Collections are named groups of saved HTTP requests. Each collection can define shared variables, headers, authorization, and pre/post scripts that apply to every request inside it.

The Collections section in the left sidebar sits above Environments. Both sections can be collapsed independently by clicking the section header.

Collections

The sidebar is the main place to browse and manage collections.

Expand and select

  • Expand/collapse (▶/▼ chevron) — toggles the list of saved requests without changing which collection is selected. Requests load when a collection is expanded.
  • Select (click the collection name) — highlights the row and loads its saved requests. If the collection was collapsed, it expands automatically.
  • Settings — double-click the collection name to open Collection Settings.

Saved requests and folders

When a collection is expanded, folders (if any) appear first, followed by root-level saved requests. Click a folder's chevron to expand or collapse the requests inside it.

Each request row shows the HTTP method badge and request name.

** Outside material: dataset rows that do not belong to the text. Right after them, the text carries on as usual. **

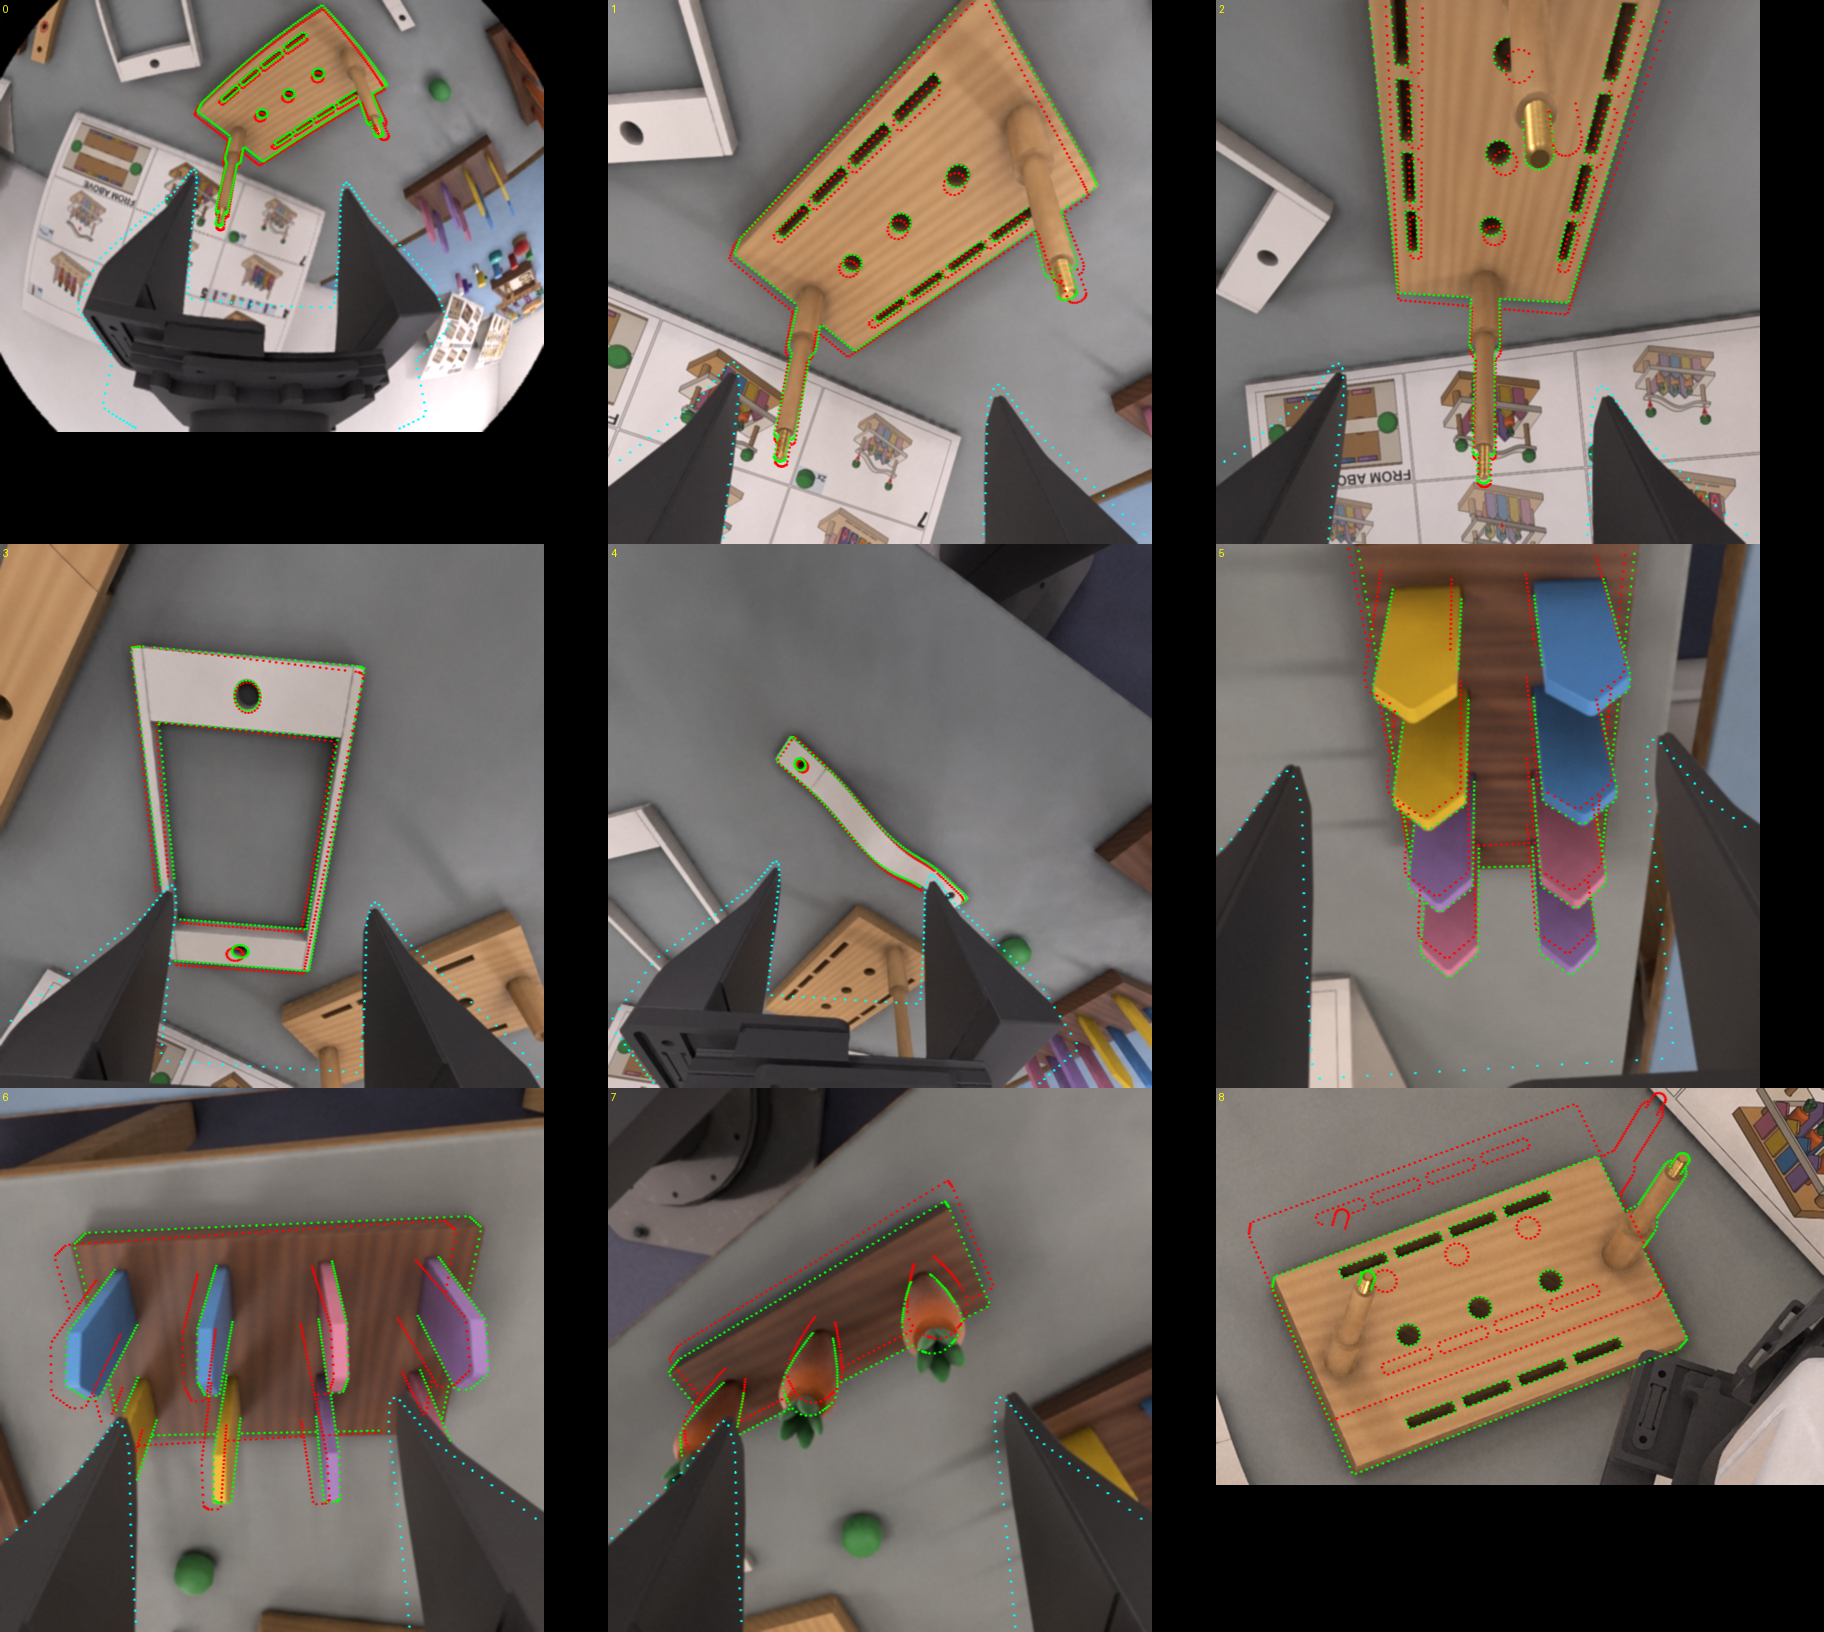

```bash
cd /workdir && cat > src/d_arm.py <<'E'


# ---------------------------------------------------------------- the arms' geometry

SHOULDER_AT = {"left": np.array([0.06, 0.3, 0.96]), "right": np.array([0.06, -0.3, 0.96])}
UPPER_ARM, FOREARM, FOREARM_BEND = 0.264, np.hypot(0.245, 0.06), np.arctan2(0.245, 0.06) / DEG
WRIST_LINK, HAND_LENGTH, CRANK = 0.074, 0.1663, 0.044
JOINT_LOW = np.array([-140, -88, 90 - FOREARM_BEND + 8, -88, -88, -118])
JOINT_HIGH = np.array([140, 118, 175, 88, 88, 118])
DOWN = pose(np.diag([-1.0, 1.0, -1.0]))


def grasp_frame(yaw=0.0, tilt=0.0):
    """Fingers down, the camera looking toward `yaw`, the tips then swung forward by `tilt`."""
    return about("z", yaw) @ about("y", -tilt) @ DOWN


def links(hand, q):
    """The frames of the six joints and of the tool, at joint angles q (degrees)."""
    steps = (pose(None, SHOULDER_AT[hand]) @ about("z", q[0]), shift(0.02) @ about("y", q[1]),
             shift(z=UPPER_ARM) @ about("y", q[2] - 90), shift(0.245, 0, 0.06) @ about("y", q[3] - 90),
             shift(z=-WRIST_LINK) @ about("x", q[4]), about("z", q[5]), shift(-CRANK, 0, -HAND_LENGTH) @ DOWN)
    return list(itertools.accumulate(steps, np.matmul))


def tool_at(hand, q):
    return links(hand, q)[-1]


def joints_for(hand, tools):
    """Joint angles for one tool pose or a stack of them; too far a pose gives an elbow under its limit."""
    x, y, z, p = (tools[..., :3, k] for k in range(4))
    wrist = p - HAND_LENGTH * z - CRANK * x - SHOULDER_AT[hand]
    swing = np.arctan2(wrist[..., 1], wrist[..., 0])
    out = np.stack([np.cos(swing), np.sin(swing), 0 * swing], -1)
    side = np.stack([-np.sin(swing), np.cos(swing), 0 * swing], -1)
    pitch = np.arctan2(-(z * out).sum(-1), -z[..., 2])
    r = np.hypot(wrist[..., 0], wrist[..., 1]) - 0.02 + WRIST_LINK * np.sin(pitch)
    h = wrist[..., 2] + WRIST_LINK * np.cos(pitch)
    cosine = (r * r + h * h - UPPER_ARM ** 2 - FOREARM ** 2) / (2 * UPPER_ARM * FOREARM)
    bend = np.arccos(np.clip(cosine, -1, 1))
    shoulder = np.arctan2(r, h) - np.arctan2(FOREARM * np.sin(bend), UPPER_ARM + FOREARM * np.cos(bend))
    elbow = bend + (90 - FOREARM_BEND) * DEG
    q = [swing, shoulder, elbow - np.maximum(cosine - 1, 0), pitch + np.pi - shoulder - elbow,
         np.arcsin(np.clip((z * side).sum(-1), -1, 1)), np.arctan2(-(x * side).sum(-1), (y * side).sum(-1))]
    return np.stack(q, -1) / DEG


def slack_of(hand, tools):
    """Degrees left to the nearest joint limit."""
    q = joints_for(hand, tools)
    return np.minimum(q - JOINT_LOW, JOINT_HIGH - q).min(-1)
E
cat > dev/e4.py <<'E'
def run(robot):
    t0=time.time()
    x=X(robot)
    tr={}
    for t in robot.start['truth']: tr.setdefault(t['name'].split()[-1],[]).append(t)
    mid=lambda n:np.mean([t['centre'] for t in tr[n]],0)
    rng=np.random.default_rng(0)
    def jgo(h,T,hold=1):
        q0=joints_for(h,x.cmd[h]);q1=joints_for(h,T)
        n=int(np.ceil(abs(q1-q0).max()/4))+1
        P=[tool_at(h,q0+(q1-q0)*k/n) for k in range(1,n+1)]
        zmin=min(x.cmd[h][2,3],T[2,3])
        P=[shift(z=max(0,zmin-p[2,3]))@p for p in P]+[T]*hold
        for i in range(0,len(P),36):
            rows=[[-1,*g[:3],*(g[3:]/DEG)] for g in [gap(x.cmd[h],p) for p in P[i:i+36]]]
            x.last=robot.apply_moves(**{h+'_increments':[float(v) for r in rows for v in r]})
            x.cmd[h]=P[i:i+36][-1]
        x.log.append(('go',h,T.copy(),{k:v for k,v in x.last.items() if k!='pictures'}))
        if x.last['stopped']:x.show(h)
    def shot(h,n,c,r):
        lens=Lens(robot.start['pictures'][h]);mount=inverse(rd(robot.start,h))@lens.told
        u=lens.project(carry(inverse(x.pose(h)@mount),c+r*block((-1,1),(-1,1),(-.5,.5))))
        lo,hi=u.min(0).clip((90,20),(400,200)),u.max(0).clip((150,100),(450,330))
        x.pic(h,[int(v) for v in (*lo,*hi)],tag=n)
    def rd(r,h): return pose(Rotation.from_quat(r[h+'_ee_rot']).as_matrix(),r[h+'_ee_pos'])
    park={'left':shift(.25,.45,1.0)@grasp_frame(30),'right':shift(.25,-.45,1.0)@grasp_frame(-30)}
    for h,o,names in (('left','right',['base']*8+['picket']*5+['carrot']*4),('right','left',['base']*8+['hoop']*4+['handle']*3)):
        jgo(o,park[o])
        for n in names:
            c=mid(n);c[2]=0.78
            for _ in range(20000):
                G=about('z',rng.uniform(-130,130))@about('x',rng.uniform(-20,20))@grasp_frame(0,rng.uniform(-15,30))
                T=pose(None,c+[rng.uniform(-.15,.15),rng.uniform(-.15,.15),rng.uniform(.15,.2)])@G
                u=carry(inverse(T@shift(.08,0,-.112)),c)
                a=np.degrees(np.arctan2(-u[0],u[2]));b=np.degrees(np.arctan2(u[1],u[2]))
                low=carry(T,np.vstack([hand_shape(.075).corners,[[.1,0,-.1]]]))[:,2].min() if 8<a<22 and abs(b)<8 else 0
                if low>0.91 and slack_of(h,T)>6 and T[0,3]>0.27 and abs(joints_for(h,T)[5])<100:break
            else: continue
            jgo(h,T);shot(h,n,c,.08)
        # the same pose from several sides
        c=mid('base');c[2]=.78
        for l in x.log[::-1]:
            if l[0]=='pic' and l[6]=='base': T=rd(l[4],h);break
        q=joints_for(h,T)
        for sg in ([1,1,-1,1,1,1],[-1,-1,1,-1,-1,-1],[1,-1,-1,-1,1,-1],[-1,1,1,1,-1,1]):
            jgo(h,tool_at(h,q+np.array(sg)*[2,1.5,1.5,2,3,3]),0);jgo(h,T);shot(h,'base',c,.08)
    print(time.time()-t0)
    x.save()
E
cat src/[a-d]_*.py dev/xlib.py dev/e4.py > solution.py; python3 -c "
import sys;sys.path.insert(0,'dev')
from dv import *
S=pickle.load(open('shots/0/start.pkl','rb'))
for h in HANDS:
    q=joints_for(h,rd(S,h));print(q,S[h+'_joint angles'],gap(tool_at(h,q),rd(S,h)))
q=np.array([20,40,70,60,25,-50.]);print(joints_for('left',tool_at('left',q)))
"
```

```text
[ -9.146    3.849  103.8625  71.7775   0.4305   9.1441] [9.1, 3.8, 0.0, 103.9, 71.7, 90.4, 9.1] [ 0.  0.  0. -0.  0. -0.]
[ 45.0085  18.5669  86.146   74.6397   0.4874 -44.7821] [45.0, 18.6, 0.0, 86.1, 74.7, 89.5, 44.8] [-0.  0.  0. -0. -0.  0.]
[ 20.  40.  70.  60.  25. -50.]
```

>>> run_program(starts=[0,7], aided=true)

  • Click a request to open it in a tab. If the request is already open, HarborClient focuses that tab.
  • The currently open saved request is highlighted in the sidebar.
  • If a collection has no folders or requests, No saved requests is shown.

Organizing with folders

Use New Folder in a collection's row menu to create a folder. Folder actions:

ActionHow
New RequestRow menu on the folder — creates a saved request inside the folder
RenameRow menu → Rename
DeleteRow menu → Delete — removes the folder and all requests inside it

Drag and drop to reorder collections, folders, and requests within a folder or at the collection root, and move requests between folders and the root. While dragging a request, the target folder or collection root is highlighted so you can see where it will land. You can also use Move to root in a request's row menu.

Empty state and ordering

  • When you have no collections, the sidebar shows No collections yet.
  • Collections are ordered by drag-and-drop position in the sidebar.
  • Folders are ordered by drag-and-drop position within the collection.
  • Saved requests are ordered by their position within a folder or at the collection root, then by name.

Selection persistence

The highlighted collection in the sidebar is remembered for the current session only — it is not restored after you restart the app. When HarborClient starts and collections exist, the first collection in the sidebar order is selected automatically.

Creating collections

TriggerResult
Sidebar + buttonOpens the Add collection modal
File → New Collection or Cmd/Ctrl+Shift+NSame modal
File → Save Request with no collection selectedOpens Create & Save — create a collection, then save the active request into it

In the Add collection modal you can:

  • Create new — enter a name, choose a Provider (SQLite, a remote storage location, or a team hub), and click Create
  • Import from file — pick a HarborClient .json export (same as File → Import)
  • Join shared collection — paste a share token to connect to a shared remote collection (see Sharing collections)

Renaming and deleting

Rename a collection

Renaming is done in Collection Settings → General. There is no Rename option in the sidebar row menu. Press Enter to confirm the name; press Escape to cancel.

Delete a collection

Choose Delete from the collection row menu (visible on hover). HarborClient asks you to confirm. Deleting a collection permanently removes it and all saved requests inside it.

Delete a saved request

Choose Delete from the request row menu. Confirm the dialog to remove the request from the collection.

Duplicate a saved request

Choose Duplicate from the request row menu. HarborClient creates a copy in the same folder (or at the collection root) named {name} (copy), places it directly below the original, and opens the copy in a new tab. The original request is unchanged.

Duplicate a collection

Choose Duplicate from the collection row menu. HarborClient creates a copy named {name} (copy) on the same database, placed directly below the original in the sidebar. The copy includes collection settings (variables, headers, authorization, and scripts), all folders, and all saved requests. The original collection is unchanged.

Collection Settings

Collection Settings is a full-area view that replaces the request editor while it is open. Open it by:

  • Double-clicking a collection in the sidebar
  • Choosing Settings from the collection row menu
  • Clicking Edit value on a {{variable}} tooltip in the request editor (when a collection is active)

Settings tabs

TabPurpose
GeneralCollection name
VariablesShared variables for {{key}} substitution
HeadersHeaders sent with every request in the collection
AuthorizationDefault Basic Auth or Bearer Token for every request in the collection
PreRequestJavaScript run before each request in the collection
PostRequestJavaScript run after each request in the collection

Variables

Each variable has four fields:

FieldDescription
KeyVariable name used in {{key}} placeholders
ValueValue substituted when the variable is resolved
DefaultUsed when Value is empty
ShareWhen checked, Value is included in collection exports

Collection variables support {{key}} syntax in URLs, headers, params, body, and scripts. When Value is empty, HarborClient uses Default instead.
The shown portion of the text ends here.